Blaine F. Fabian, P.M., Editor

I wonder, when you read The Pennsylvania Freemason, if you have some of the same kinds of thoughts as I do; feel fraternal emotions when reading about our brothers' involvements in the Fraternity and the community, and experience a sense of gratitude for the values and benefits that are ours and our families because we are Masons?

I suspect most Masons do; but seldom do we extol it. What do we say if an inquiring friend asks, "Why should I be a Mason?" Or how, with brotherly love and affection, do we approach a dues-delinquent brother to remind him of the benefits that would be lost and offer the assistance of the lodge if there is a need for help. The gist of the answers to such questions is reflected in the lives and deeds of Masons ­ of you and me as Masons of today bolstered by what came before us in the historic lives and deeds of our predecessors.

The values, traditions, and principles that are so strong in Freemasonry and so vital in our lives today have existed "from time immemorial." We harken to Craft Masonry with its guilds of stonemasons in the Middle Ages as being a root from which the modern Masonic brotherhood evolved. The operative masons worked for perfection to become masters at their craft; to teach, guide, aid and assist their fellows; to show concern for families and widows ­ their own and those of their fellow workers -- and to make the communities better. Our ancestors in America among the colonists, the framers of our nation, and so many brethren through the generations carried forth the traditions and principles for us to cherish and uphold.

Our concerns -- values and benefits, if you will -- are the same today; but they're the "old and the new" crafted for the 21st century.

It's easy to tell someone about the good that we strive so diligently to do for others: Like all the wonderful services, facilities and care at the Masonic Homes; how "Masons Care" for youth through the Youth Foundation and seek to help those at-risk through the Children's Foundation; that Masons of North America contribute some two million dollars a day, every day, toward charitable causes; that there are scholarships galore, home assistance, emergency aid and loans, and community outreach. We can readily grasp and relate the importance of the human services aspects and how they benefit us personally. As one brother so aptly said: "We all have insurance policies covering any imaginable event that may occur in our lives.... my membership provides assurance, not insurance, that I, along with my family, could receive benefits not emphasized frequently enough to prospective members and members who may be about to have their membership lapse."

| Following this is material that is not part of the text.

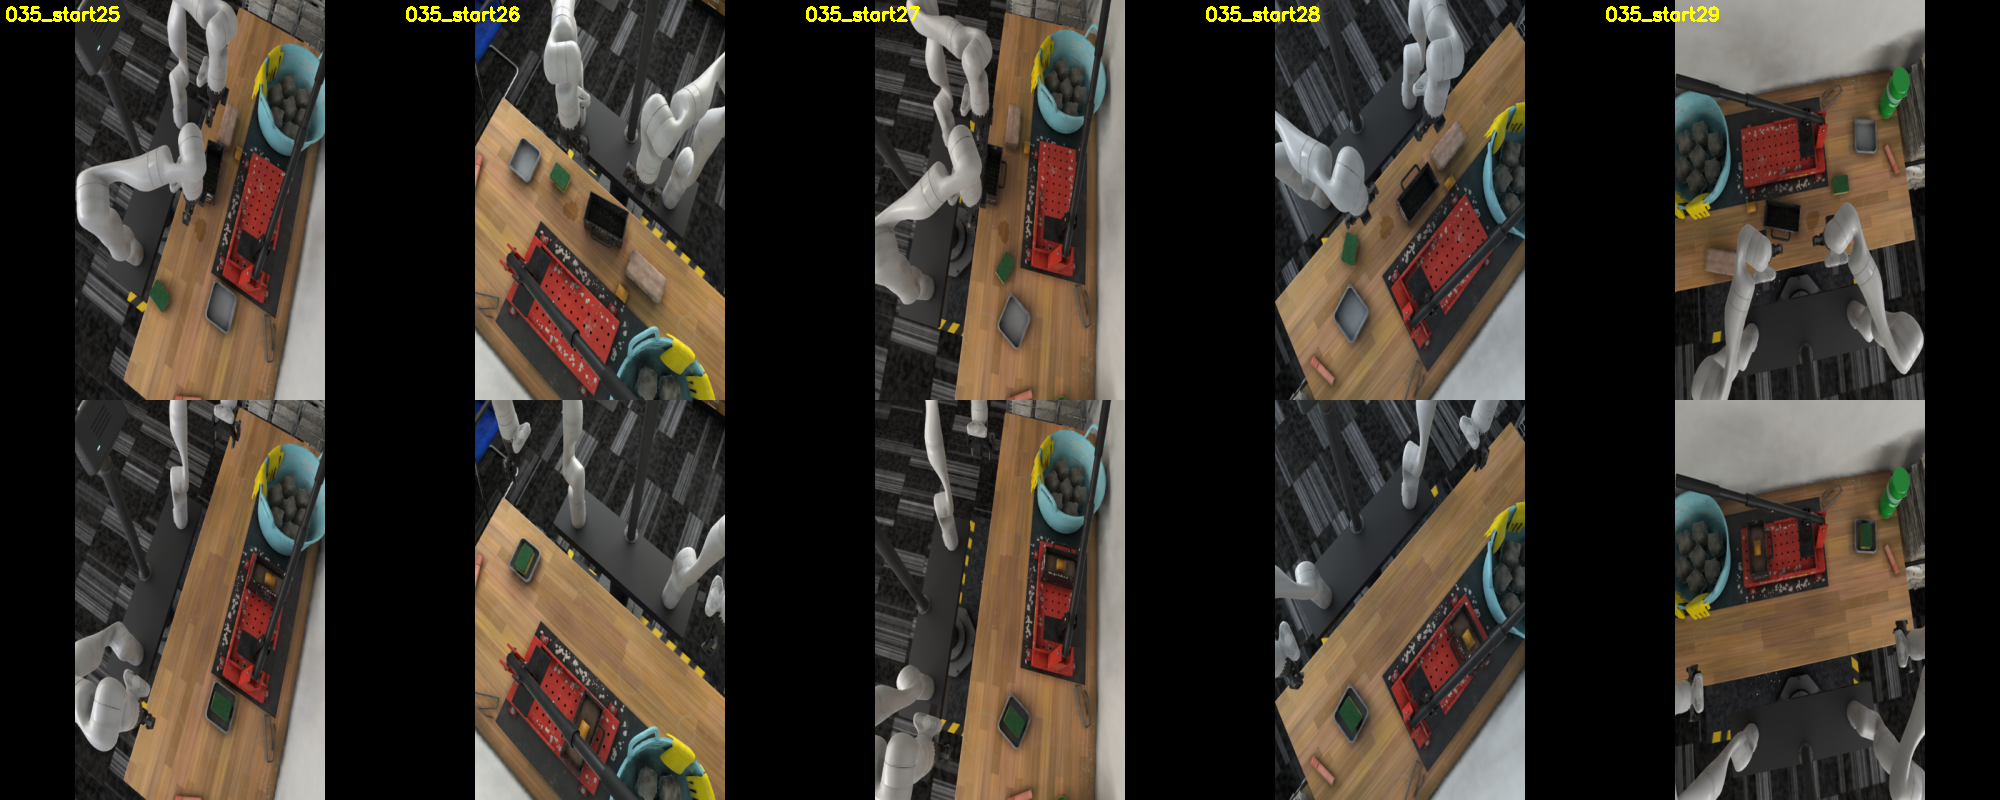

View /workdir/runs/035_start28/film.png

But, we have to pause every now and then to remind ourselves of so many other very valuable benefits that are important to each of us personally. They are more difficult to express in words and obviously less likely to impress another person until he experiences them. I call them intangible benefits, some of which are: the fellowship, bonding, and networking unique among brethren; character-building and personal development; education and leadership training, and civic concern and community involvement. The personal benefits, satisfaction, and gratification inherent in the unique brotherhood of Freemasonry are immeasurable ­ almost indescribable.

So, if you have some of the same kinds of thoughts as I do when you read the words and look at the pictures in each issue of The Pennsylvania Freemason, you can "see" brethren being Masons, enjoying Masonry as a "Way of Life," and benefitting from what they give and what they gain in Freemasonry. They are living, sharing, and extolling "The Values of Brotherhood." Can we communicate those values Friend to Friend/Brother to Brother?